Thursday, August 24, 2017

Actions, Not Words

Oh, the irony of being called “historically illiterate” by Dinesh D’Souza.  It’s enough to drive a sane person to drink.

This bit of sheer unadulterated nonsense came across my Facebook feed today while I was innocently searching for news of my friends’ lives.


Let’s just say, for the sake of argument, that the characterization of Robert E. Lee presented herein is accurate.  That he was a man of “unimpeachable integrity” and that he opposed both secession and slavery.  That he was a man of sufficient military skill that Lincoln wanted him to command the Union Army.  Sure.  Why not.  The job offer is objectively true, after all.  Let’s just start with that.

So what?

Here is the great lesson that Mr. D’Souza, a man whose own integrity is thoroughly impeachable, is trying to have you ignore with that little rant of his: 

You are what you do when it matters.

Your opinions, your beliefs, your previous record, are all irrelevant when it comes to crunch time.  You can say you oppose things, you can say you have integrity, you can wear all kinds of ribbons and medals and trinkets on your chest, you can be offered whatever job by whomever is offering, but the bottom line is that you are what you do when it matters, not what you say when it doesn’t and not what others say about you at any time.

Lee had a clear choice.  He could follow through on his supposed beliefs that slavery and secession were wrong.  He could uphold the oath he took as a military officer in the United States Army “to support and defend the Constitution of the United States against all enemies, foreign and domestic, [and] bear true faith and allegiance to the same.”  He could act with “unimpeachable integrity” and defend what he said he valued.

Or he could commit treason in the name of upholding human slavery.

The record is clear.

Lee, like so many of his southern fellow-travelers, chose treason.  He chose to support a pretender nation whose sole purpose was the perpetuation of human slavery (and if anyone is here tempted to give me the failed “states’ rights” argument for secession, please be advised that I am in fact professionally historically literate – malevolently so – and I will not be polite in dismissing your hallucinatory views as the revisionist trash that they are).  He chose to take up arms against the United States, to invade its territory, and to kill its citizens.

And he did so knowing full well what it meant.

It is the historically illiterate who refuse to see this, who choose to whitewash this crime and insist that Lee is somehow a figure to be honored by patriotic Americans.  Treason is not honorable, and all the slavering nonsense spilled in its defense can’t change that.

You are what you do when it matters, and Lee chose slavery and secession.

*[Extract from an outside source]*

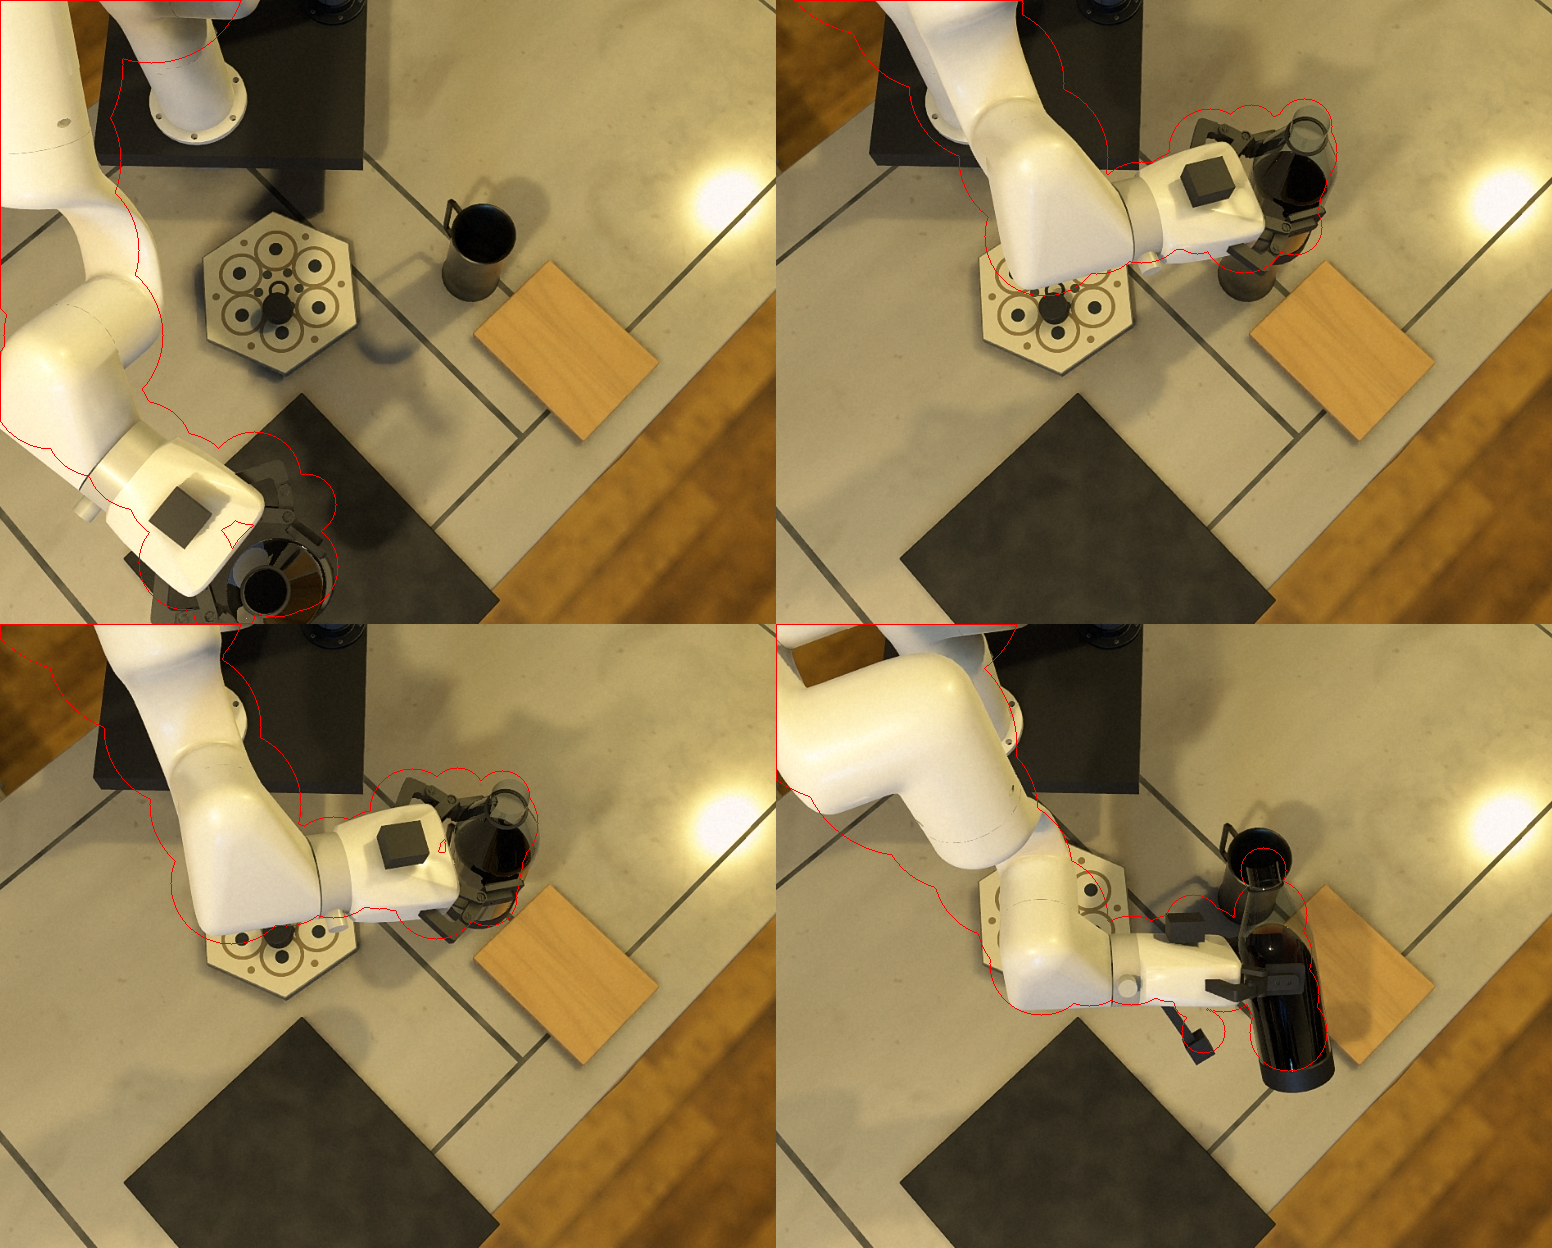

To say otherwise is historically illiterate.

5 comments:

LucyInDisguise said...

Oh, yeah? What about the whole states ... wait, what?

malevolent |məˈlevələnt|
adjective
having or showing a wish to do evil to others: the glint of dark, malevolent eyes

Okay, you win. Nice word, malevolent. One eye short of a violent male. Seriously can not wait for the show to begin.

Let me get the popcorn ready - do I need to buy a ticket?

Lucy

LucyInDisguise said...

Oh, and about that honorific in front of D’Souza's name - I do not believe he has ever earned the right to be referred to as Mister.

You just slipped out of polite habit, I think?

Unless you were being sarcastic.

You were being sarcastic, weren't you?

You sly little devil, you!

Lucy

David said...

No ticket necessary - the show opens when necessary and closes abruptly.

Sarcastic? Not necessarily. Politeness to folks like that just confuses them, and I find that entertaining.

Eric said...

It seems to me that it's also worth noting that Lee had a third choice if he was truly torn between his oath and his regional loyalties: he could have stayed home and sat out the war. (Compare to the modern Republican who could have voted for Kasich if Clinton was a step too far to keep Trump out.)

Also, while it's not exactly inconsistent or hypocritical of him, I always have to mention that "anti-slavery Lee" had zero hesitation riding in front of a Union army to quash insurrection when it was John Brown trying to launch a slave revolt from Harpers Ferry. I'm sure that can be ascribed to his love for Virginia, too, but it still seems to me that he was on the wrong side of not one, but two revolts.

David said...

I don't blame Lee for the John Brown thing. Brown, for all that he was arguably on the correct moral side of things, was in fact fomenting rebellion against the United States and Lee's sworn duty as an officer in the US Army would have been to crush that. The US military's response to John Brown at Harper's Ferry is an example of the tragedy that happens when two rights collide.

Lee joining the secessionists and spending four long years fighting to preserve slavery is an example of what happens when someone chooses wrong over right, however. The great irony of it all in light of your comment is that not two years after stepping in to crush a rebellion against the United States, Lee stepped forward to lead a larger and more destructive rebellion against the United States.

That is neither honorable nor moral.